Leaders in SF team up with staff to protest cuts
by Brian Leubitz
The UC health care system is one of the best in the world. However, beneath the reputation, there is a serious staffing issue. While management costs have ballooned over the past few years, administrators are working to make big cuts to employees who actually provide care. In a recent report, AFSCME 3299 cited some disturbing trends.
Since 2009, management at UC Medical Centers has grown by 38 percent, adding $100 million to the annual payroll cost of management. Debt service payments have almost quadrupled since 2006. This diversion of patient care dollars results in management’s need to reduce expenses to increase margins.

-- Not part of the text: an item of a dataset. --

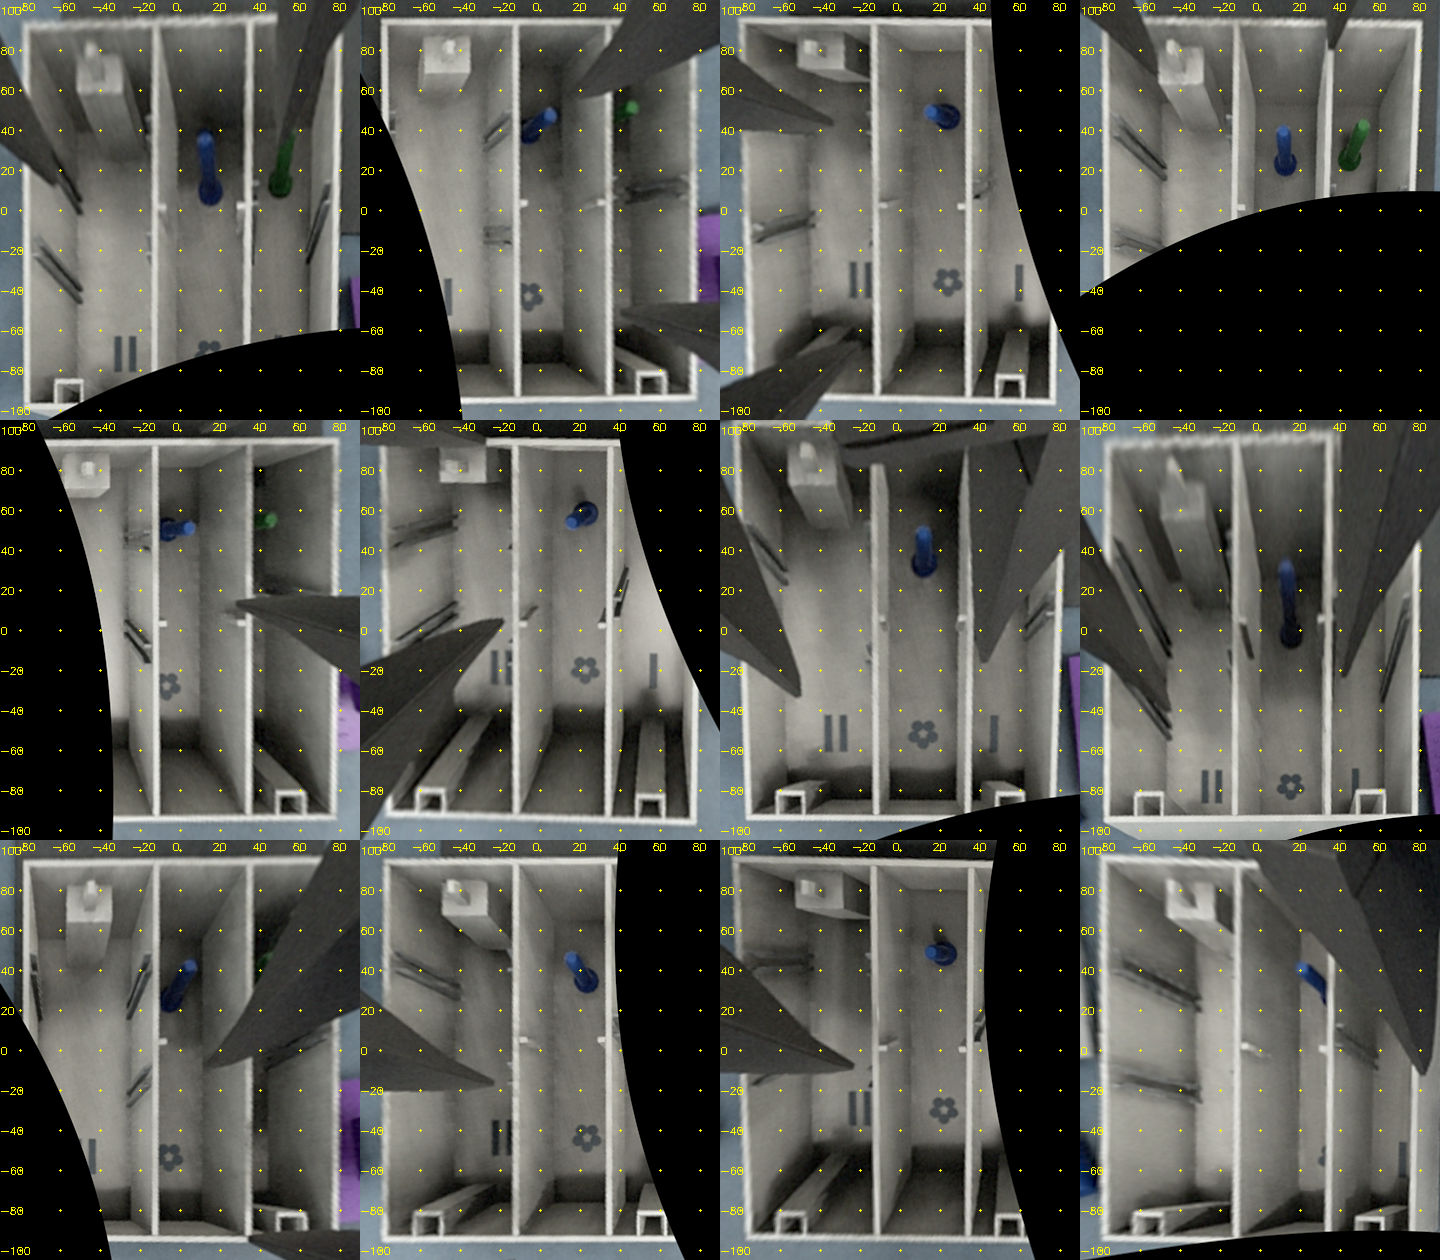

While increasing efficiency and productivity doesn’t have to necessarily hurt patient care, if done incorrectly, it can have serious negative consequences. Often taking the form of aggressive cost-cutting measures, some translate into chronic short staffing, over scheduling of operating rooms, prioritizing “VIP” patients over everyone else, shortchanging charity care, and outsourcing essential services. These degrade the medical centers’ core mission.
UCSF Medical Center is a hospital on the rise, and the new city rising up in Mission Bay can attest to that. However, while the hospital is being built, with all the debt that comes along with that, the hospital itself is slashing costs. Hospital management recently announced cuts of over 300 staff, 4% of its full-time workforce. These cuts can have real consequences.

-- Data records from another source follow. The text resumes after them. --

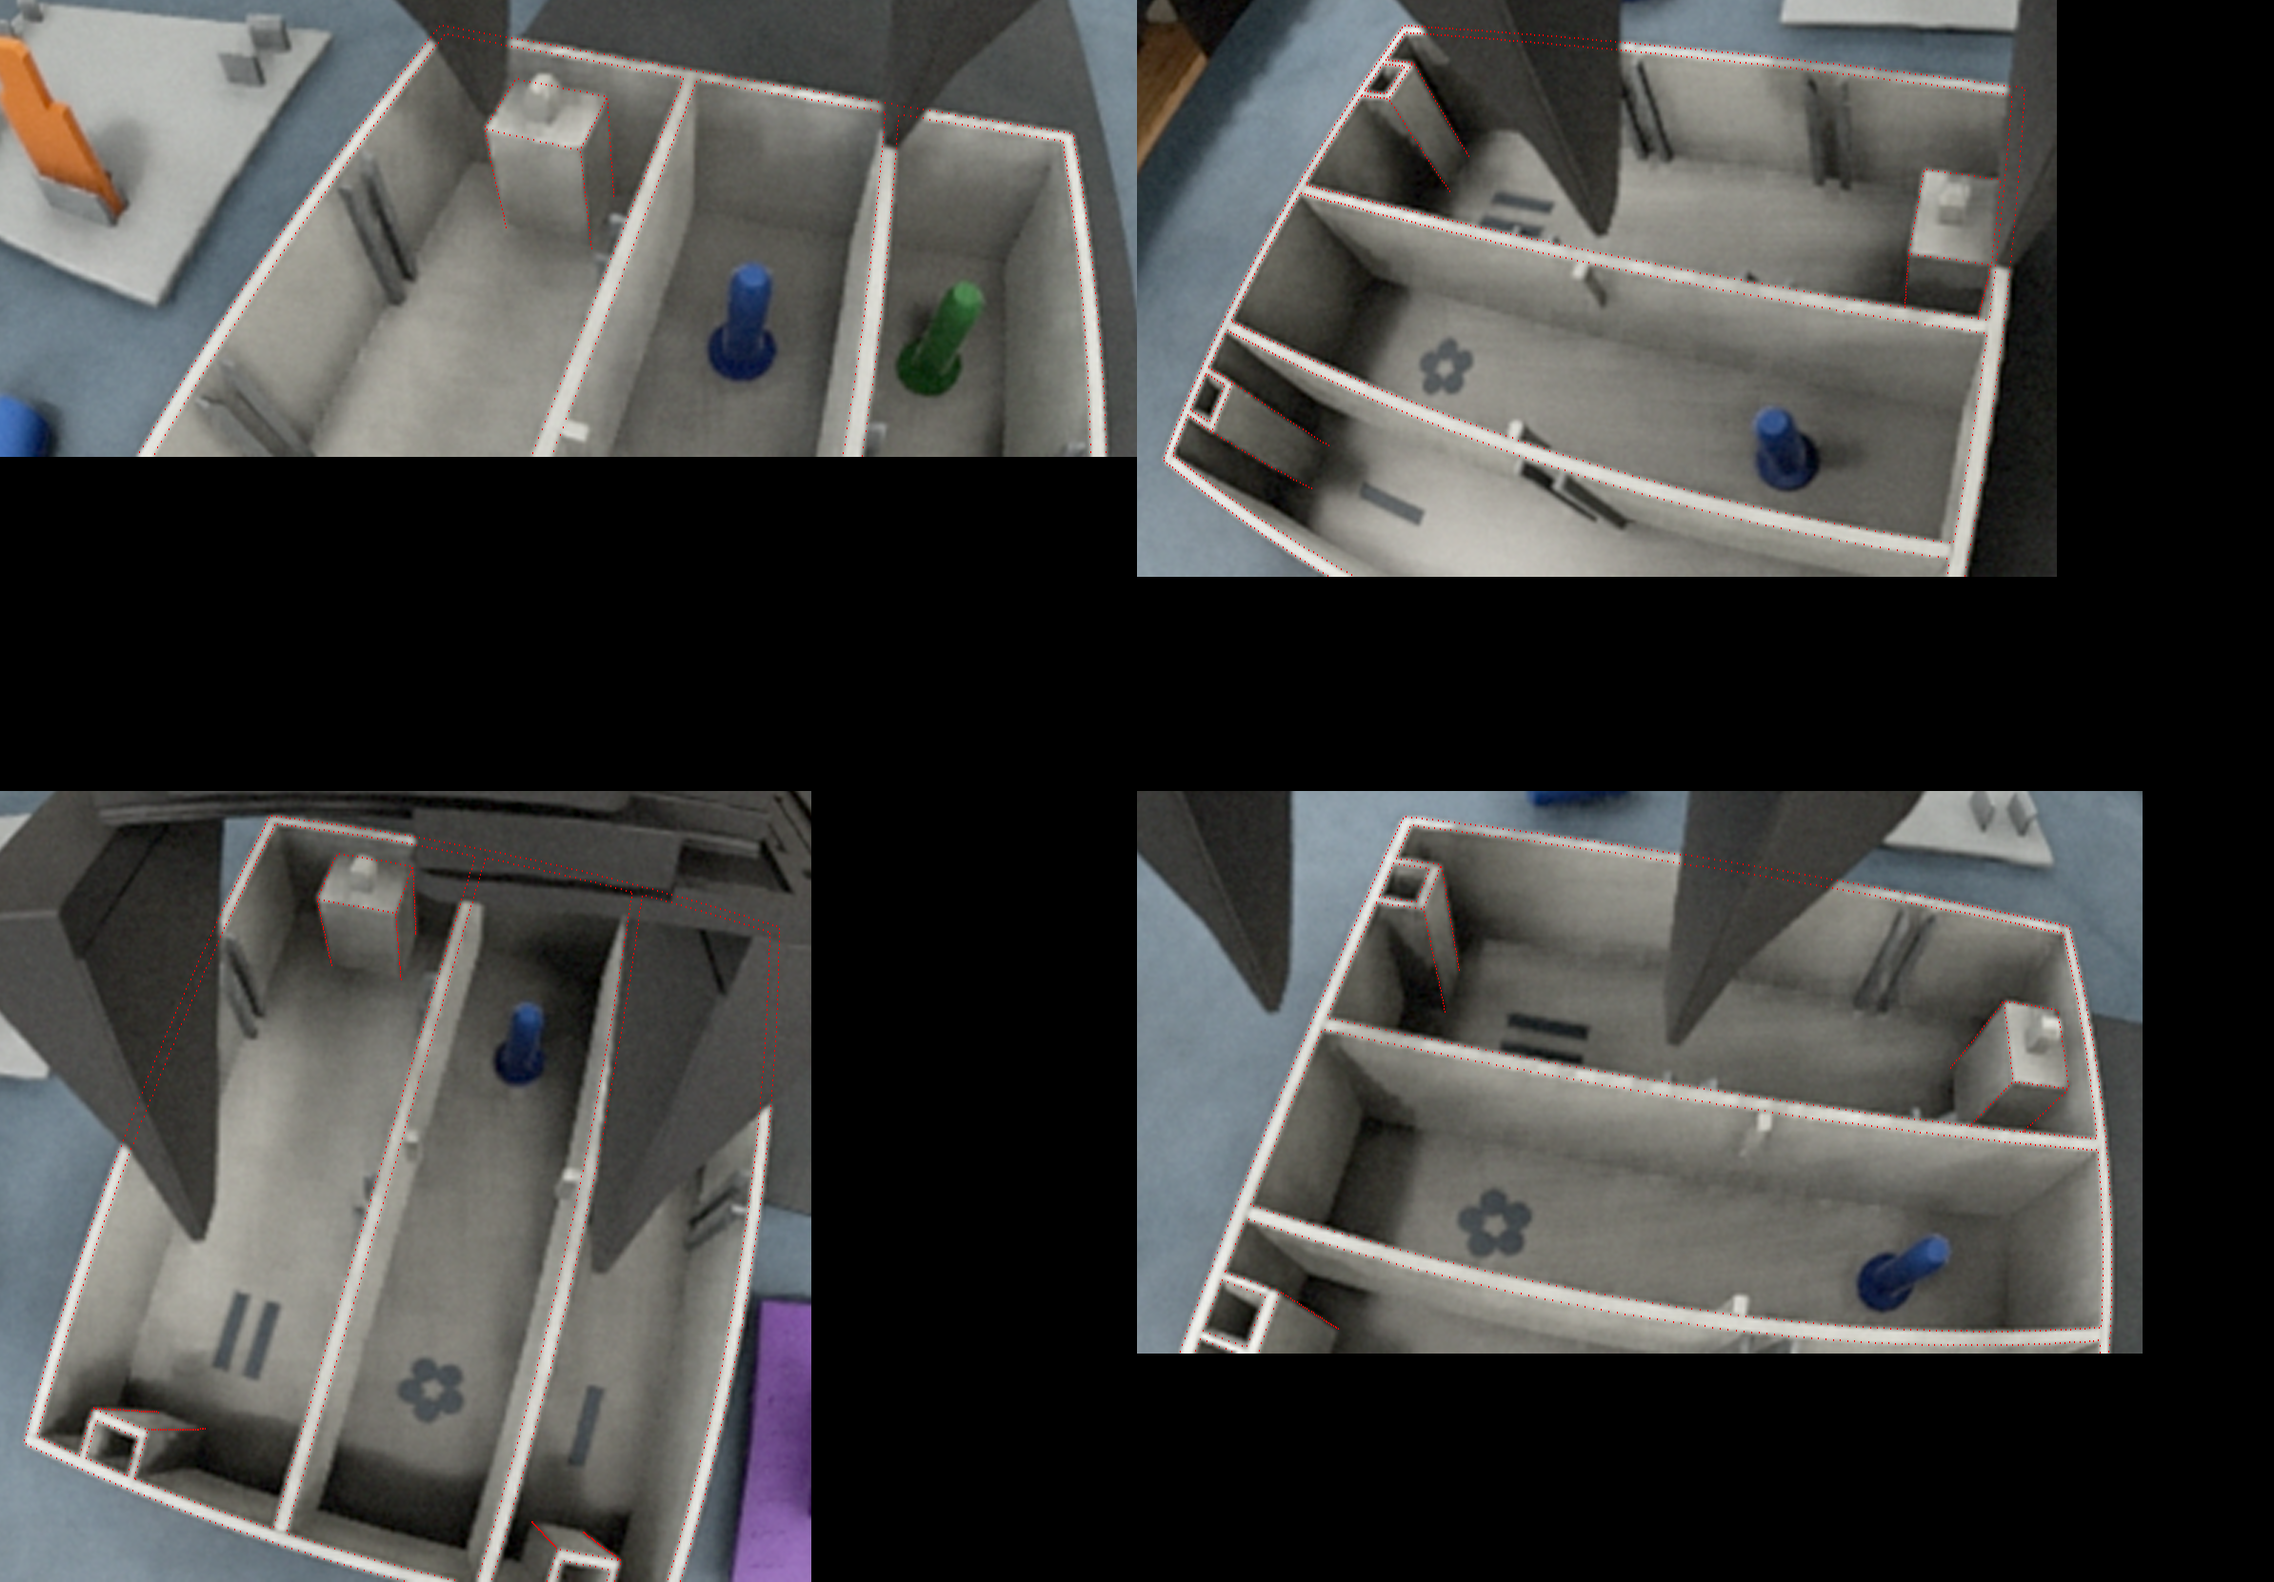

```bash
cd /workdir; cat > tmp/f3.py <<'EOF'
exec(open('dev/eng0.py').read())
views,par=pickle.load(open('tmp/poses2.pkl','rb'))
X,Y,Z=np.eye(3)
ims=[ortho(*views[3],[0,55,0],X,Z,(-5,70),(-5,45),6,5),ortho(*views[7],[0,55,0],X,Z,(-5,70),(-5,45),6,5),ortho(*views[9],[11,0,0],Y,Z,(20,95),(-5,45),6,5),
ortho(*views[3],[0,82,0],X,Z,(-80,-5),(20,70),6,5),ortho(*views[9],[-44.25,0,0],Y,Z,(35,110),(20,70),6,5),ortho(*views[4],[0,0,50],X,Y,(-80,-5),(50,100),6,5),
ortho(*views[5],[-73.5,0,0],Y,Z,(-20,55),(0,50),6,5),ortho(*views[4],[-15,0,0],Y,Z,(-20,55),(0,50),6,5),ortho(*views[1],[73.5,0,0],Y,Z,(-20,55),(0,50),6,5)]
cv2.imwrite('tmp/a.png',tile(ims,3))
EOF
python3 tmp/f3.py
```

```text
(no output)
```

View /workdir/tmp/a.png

“Both at UCSF, and across the UC Medical system, misguided management priorities are putting providers at risk and degrading the quality of patient care,” said AFSCME 3299 President Kathryn Lybarger. “That’s why we are coming together to demand safe staffing for UC patients, and basic fairness to the frontline care workers who devote their lives to our families, friends, and communities.”
On Thursday, around lunch time, local elected and labor leaders will join with AFSCME 3299 to protest the cuts at UCSF’s Parnassus campus. UCSF has an opportunity to truly work to maximize patient care, let’s hope they choose that option.